24. A peripheral enclosure having a sterile interior adapted to be securable to a sterile operating enclosure and to permit communication between the enclosures without contamination, a connecting surface of the peripheral enclosure being provided with a sponge material impregnated with a bactericidal substance and arranged to sterilise interengaged portions of the enclosures in use.

25. An operating enclosure having a flexible membrane wall, there being a closed attachment compartment of flexible material secured to the wall, the interior of the compartment being sterile, the compartment being pleated to enable pressure to be manually applied on a reverse face of the compartment and transmitted to its front face, whereby an item can be engaged under pressure with the front face and adhered thereto, without the need to access the sterile interior to apply such pressure.

26. A surgical dock or drape having an upper surface and a lower surface, at least a portion of both the upper and lower surfaces comprising a bactericidal adhesive or adhesive tape for joining the surgical dock or drape both to a patient and to an overlying operating enclosure in use.

27. A surgical dock or drape provided with means having a bactericidal substance arranged to sterilise in use regions of an underlying patient and of an operating enclosure overlying the dock or drape.

28. A surgical dock or drape as claimed in claim 27, comprising a layer in which the central portion is a sponge impregnated with a bactericidal substance and arranged to engage both the patient and the operating enclosure in use.

29. A surgical dock or drape as claimed in claim 28, wherein an outer portion of the surgical dock or drape surrounding the sponge comprises an adhesive or bactericidal adhesive on either or both of the surfaces which contact the enclosure and patient in use.

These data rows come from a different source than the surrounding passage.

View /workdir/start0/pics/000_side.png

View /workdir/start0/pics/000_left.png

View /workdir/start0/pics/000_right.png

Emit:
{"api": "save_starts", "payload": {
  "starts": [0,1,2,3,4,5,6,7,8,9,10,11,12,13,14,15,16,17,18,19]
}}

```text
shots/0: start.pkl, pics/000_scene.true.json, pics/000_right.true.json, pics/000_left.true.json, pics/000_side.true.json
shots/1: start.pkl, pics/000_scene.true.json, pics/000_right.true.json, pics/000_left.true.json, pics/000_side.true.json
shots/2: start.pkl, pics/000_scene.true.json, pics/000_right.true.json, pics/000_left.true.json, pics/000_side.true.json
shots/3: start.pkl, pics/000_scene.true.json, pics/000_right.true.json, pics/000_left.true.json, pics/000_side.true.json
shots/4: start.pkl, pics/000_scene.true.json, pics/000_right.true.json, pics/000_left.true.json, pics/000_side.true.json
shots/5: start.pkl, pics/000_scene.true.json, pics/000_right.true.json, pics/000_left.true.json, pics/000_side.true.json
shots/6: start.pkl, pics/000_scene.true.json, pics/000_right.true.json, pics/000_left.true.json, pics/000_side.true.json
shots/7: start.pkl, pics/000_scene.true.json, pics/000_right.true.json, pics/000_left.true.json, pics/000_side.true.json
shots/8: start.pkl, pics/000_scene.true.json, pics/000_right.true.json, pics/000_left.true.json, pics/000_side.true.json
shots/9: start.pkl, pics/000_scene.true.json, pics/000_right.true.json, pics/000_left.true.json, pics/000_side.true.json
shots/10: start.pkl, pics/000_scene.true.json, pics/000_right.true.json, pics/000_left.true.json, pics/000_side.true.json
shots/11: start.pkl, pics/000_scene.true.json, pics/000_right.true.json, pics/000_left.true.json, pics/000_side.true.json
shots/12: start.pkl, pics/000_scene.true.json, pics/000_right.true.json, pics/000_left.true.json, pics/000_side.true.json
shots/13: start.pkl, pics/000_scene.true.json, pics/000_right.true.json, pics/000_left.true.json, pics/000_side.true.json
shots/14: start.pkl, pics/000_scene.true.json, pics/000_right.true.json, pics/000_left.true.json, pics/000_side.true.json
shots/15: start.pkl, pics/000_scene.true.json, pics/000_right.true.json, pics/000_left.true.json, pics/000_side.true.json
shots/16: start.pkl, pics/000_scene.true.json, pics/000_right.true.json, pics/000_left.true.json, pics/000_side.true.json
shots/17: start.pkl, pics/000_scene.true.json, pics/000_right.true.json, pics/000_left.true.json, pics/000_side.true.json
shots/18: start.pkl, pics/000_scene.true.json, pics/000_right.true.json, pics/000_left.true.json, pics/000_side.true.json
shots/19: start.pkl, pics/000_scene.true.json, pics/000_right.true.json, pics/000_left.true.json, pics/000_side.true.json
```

30. A surgical dock or drape as claimed in claim 27, wherein an outer portion of the surgical dock or drape comprises separate docking and patient layers for adhering to the operating enclosure and patient respectively in use.

31. A surgical dock or drape as claimed in claim 30, wherein the docking layer is rigid and the patient layer is flexible so that it can conform to the patient in use.

32. A surgical dock or drape as claimed in claim 27, wherein the means having a bactericidal substance is a membrane layer which seals an opening in the surgical dock or drape and wherein the membrane layer comprises a bactericidal adhesive or adhesive tape.

33. A surgical dock or drape as claimed in claim 27, further comprising an inflatable portion which is arranged to surround the area of incision in a patient in use.

34. A surgical dock or drape as claimed in claim 33, wherein the inflatable portion comprises an adhesive or bactericidal adhesive.

35. A glove carrier comprising a sterile glove region enclosed by a flexible membrane, wherein the flexible membrane comprises at least one exterior thumb or finger compartment alignable in use with a thumb or finger portion of the glove enclosed within the membrane.

36. A glove carrier as claimed in claim 35, wherein the exterior of the flexible membrane is provided with joining means proximal to the fingers of the glove portion so as to enable the flexible membrane of the glove carrier to be attached to an operating enclosure in use.